I firmly lean towards using AI for automation. Let’s employ AI to tackle repetitive tasks in people analytics that we’d prefer not to do manually.
For example, what if we no longer needed to design another dashboard because an AI could do it more efficiently, attractively, and accurately?
That’s the direction my company is heading in. Our goal is to leverage AI to help us understand what’s happening through textual or visual interpretations, so you pose a question and get an immediate response. But when it comes to decision-making, it’s not about the AI dictating our actions. Instead, we envision AI analyzing the best available research and providing recommendations based on top-tier studies. It would empower us to make informed decisions rather than solely relying on human intuition.
I truly believe this is the future trajectory, not just for people analytics but for various sectors. It promises to free us from time-consuming chores that we dread, allowing us to focus on more meaningful endeavors.
Q: Regarding tools and technologies, I noticed you‘ve conducted workshops on utilizing tools for people analytics. Could you provide an overview of this domain’s best tools or technologies?
It’s almost unimaginable to consider conducting people analytics with just sheets of paper or a whiteboard.
Fundamentally, technology underpins the analytics revolution. Whether using software like Microsoft Excel or platforms like Orgnostic, where I work, technology plays an integral role. All our data is collected, housed, processed, and visualized using tools.
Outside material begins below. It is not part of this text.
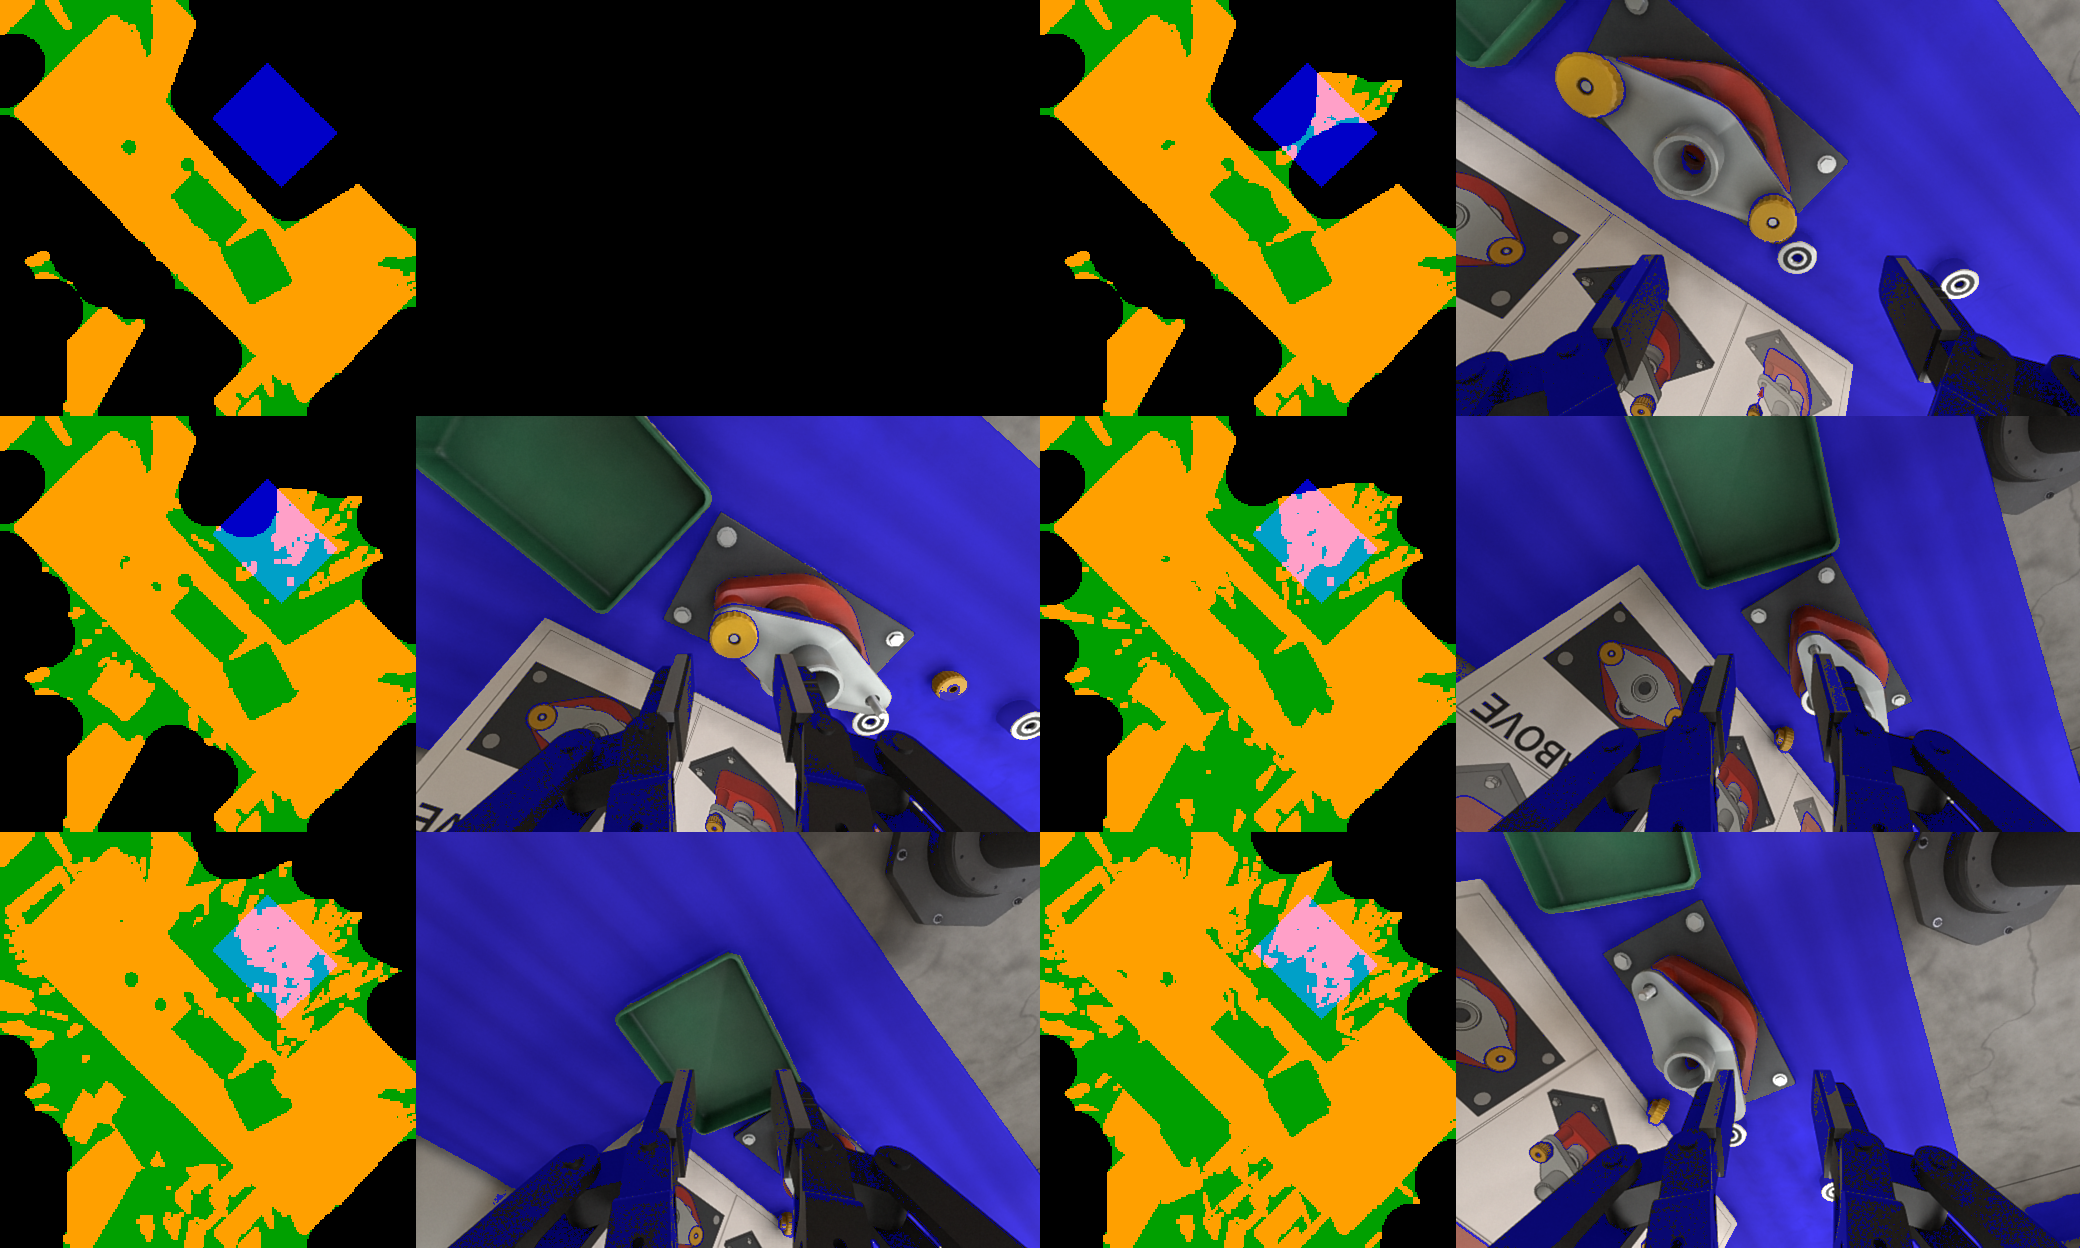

The ideal scenario is to have a suite of affordable and efficient tools, enabling swift and significant business impact.
This is precisely why I’m enthusiastic about Orgnostic. As one of the newer market entrants, it offers competitive pricing, allowing tasks typically requiring a sizable team of 15 to 20 people to be handled by just three or four. Thanks to the platform’s speed, cost-effectiveness, and value, what previously took years can now be accomplished in mere weeks.
I genuinely believe that Orgnostic is poised to redefine the future of people analytics. Previously, the available tools were too specific, cumbersome, or costly. They failed to integrate essential processes like melding employee survey data with the people analytics platform. Before Orgnostic, companies needed separate surveying and analytics platforms and faced the challenge of integrating data from both, which was often arduous.